Displacement output curves of movable platform cased by motor 1

Fig. 9

Displacement output curves of movable platform cased by motor 2

Fig. 10

Displacement output curves of movable platform cased by motor 3

From Fig. 8, it is found that

$$ \left\{ {{\begin{array}{l} {x=c_1 } \\ {y=y({\omega _1 })} \\ {z=z({\omega _1 })} \\ \end{array} }} \right. . $$

(18)

From Fig. 9, it is found that

$$ \left\{ {{\begin{array}{l} {x=x({\omega _2 })} \\ {y=c_2 } \\ {z=z ({\omega _2})} \\ \end{array} }} \right. . $$

(19)

From Fig. 10, it is found that

$$ \left\{ {{\begin{array}{l} {x=c_3 } \\ {y=y({\omega _3 })} \\ {z=z({\omega _3})} \\ \end{array} }} \right. . $$

(20)

When the three input motors work simultaneously, the output–input relation could be gotten from Eqs. 18, 19 and 20.

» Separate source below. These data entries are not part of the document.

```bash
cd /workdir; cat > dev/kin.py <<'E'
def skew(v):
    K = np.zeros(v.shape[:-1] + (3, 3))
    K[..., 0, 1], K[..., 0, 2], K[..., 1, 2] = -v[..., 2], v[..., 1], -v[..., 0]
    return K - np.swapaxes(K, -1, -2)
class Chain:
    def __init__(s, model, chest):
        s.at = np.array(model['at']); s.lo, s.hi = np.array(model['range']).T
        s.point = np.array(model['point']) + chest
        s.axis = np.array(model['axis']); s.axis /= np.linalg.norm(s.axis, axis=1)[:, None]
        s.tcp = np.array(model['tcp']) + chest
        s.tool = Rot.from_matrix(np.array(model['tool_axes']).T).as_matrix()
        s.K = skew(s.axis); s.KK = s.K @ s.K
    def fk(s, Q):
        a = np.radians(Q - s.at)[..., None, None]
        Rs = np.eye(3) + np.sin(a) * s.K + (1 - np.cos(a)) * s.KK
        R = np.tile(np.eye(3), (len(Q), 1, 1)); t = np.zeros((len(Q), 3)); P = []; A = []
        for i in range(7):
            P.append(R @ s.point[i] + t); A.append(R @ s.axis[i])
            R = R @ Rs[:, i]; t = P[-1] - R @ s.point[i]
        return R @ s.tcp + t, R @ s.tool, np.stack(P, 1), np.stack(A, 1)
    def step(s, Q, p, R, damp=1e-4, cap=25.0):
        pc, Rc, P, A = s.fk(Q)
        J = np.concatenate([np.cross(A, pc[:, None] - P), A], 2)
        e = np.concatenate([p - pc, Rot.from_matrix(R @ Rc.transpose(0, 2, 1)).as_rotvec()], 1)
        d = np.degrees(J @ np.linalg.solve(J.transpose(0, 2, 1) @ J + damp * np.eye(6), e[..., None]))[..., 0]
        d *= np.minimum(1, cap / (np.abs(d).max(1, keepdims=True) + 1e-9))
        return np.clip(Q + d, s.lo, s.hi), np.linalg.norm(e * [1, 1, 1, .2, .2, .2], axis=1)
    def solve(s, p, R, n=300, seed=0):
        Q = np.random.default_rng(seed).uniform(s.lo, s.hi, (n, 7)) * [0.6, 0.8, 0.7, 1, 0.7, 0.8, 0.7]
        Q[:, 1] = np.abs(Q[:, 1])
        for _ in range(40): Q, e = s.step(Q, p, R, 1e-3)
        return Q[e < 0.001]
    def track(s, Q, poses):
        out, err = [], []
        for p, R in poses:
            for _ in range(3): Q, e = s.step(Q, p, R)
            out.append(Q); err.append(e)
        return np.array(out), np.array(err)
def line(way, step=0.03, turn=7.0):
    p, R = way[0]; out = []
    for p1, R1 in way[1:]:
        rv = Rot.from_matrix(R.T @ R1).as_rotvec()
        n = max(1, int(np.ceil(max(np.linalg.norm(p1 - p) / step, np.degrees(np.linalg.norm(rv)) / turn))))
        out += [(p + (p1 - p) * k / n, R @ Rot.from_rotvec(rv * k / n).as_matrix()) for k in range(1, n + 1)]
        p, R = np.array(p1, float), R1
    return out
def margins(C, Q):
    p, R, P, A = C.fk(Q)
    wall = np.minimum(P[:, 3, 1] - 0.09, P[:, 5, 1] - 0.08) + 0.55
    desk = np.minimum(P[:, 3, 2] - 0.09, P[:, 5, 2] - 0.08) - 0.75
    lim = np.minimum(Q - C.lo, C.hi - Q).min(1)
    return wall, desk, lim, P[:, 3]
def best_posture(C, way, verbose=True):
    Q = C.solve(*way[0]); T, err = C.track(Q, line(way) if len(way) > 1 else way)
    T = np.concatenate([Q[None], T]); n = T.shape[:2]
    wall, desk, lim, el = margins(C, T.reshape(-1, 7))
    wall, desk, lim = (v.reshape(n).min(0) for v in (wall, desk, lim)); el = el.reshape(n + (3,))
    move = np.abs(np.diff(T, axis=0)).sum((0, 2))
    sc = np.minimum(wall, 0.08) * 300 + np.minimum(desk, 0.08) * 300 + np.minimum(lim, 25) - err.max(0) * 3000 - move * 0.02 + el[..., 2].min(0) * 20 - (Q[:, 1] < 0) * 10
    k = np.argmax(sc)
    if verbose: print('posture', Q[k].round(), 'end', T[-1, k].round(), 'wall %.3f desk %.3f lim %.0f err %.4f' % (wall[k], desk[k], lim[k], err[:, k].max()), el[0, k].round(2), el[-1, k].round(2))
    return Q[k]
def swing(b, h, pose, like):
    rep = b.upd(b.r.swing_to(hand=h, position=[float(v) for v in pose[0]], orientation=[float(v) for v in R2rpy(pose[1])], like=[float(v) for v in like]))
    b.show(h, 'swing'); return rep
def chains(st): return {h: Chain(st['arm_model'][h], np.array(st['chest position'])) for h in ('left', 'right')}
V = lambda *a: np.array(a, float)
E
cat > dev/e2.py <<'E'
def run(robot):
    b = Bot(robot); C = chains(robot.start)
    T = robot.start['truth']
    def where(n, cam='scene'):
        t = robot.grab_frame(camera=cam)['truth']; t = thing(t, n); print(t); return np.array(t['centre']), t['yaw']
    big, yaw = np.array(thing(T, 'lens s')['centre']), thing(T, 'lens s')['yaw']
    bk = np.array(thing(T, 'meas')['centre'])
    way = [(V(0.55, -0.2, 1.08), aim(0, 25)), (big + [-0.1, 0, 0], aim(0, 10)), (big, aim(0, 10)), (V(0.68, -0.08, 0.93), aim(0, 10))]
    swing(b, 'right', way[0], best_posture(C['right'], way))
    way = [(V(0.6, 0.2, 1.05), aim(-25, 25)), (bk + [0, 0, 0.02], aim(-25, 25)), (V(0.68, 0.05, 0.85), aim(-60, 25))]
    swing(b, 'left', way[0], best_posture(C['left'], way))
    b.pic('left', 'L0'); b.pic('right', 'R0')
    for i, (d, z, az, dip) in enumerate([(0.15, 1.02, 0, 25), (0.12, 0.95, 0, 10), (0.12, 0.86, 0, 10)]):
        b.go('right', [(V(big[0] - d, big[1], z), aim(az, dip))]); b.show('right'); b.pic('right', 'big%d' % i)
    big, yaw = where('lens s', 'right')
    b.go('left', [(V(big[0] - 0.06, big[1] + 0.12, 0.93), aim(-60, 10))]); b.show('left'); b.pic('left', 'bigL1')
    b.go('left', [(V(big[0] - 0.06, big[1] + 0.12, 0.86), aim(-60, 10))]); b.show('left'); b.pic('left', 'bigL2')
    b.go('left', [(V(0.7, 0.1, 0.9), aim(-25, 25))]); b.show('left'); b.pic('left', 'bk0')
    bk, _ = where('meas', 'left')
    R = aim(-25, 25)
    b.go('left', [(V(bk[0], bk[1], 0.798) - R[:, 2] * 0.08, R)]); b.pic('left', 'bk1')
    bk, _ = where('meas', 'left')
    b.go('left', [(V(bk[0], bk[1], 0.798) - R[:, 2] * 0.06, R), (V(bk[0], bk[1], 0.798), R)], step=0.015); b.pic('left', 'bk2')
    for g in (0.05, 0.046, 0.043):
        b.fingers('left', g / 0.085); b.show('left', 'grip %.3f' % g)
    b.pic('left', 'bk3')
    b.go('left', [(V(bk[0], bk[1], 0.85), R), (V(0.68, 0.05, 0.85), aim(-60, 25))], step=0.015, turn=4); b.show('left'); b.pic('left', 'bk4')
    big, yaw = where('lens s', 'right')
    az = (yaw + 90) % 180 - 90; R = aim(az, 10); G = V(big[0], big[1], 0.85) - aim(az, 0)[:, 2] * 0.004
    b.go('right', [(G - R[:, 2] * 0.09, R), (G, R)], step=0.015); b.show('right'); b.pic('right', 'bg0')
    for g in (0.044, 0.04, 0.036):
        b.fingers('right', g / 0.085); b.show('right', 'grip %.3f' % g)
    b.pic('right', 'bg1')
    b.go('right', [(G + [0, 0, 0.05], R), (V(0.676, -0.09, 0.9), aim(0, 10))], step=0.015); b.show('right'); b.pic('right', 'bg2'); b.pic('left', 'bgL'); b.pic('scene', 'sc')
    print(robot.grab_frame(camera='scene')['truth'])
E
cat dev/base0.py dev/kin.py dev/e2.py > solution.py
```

$$ \left\{ {{\begin{array}{l} {x=x ({\omega _2 })} \\ {y=y ({\omega _1,\omega _3 })} \\ {z=z ({\omega _1 ,\omega _2 ,\omega _3 })} \\ \end{array} }} \right. . $$

(21)

From Eq. 21, we can see that, the output–input of this parallel mechanism is called trapezoid decoupling relation.

The above simulation has shown that, using this method, it is easy to evaluate the output–input decoupling relation of parallel mechanisms; the result is easy to understand and a complex kinematics analysis can be avoided.

7 Conclusions

This paper focuses on kinematics analysis for a 3-RRR(4R) parallel mechanism. The explicit forward and inverse kinematics relationships have been derived. With the results, motion planning for the parallel mechanism based on planned trajectory becomes possible. The ADAMS software has been used to verify the analytical results. A spiral trajectory has been assumed for the center of mass of the movable platform. The simulation has shown that with the derived kinematics equations, the planned trajectory can be generated. The study has indicated that the method used is simple and practical and a complex computation is avoided.

Another important contribution of our work is the discovery that simulation software may be used to simplify the otherwise complicated decoupling analysis. Further efforts should be made to investigate whether simulation software could be used to simplify decoupling analysis in other aspects of parallel mechanism.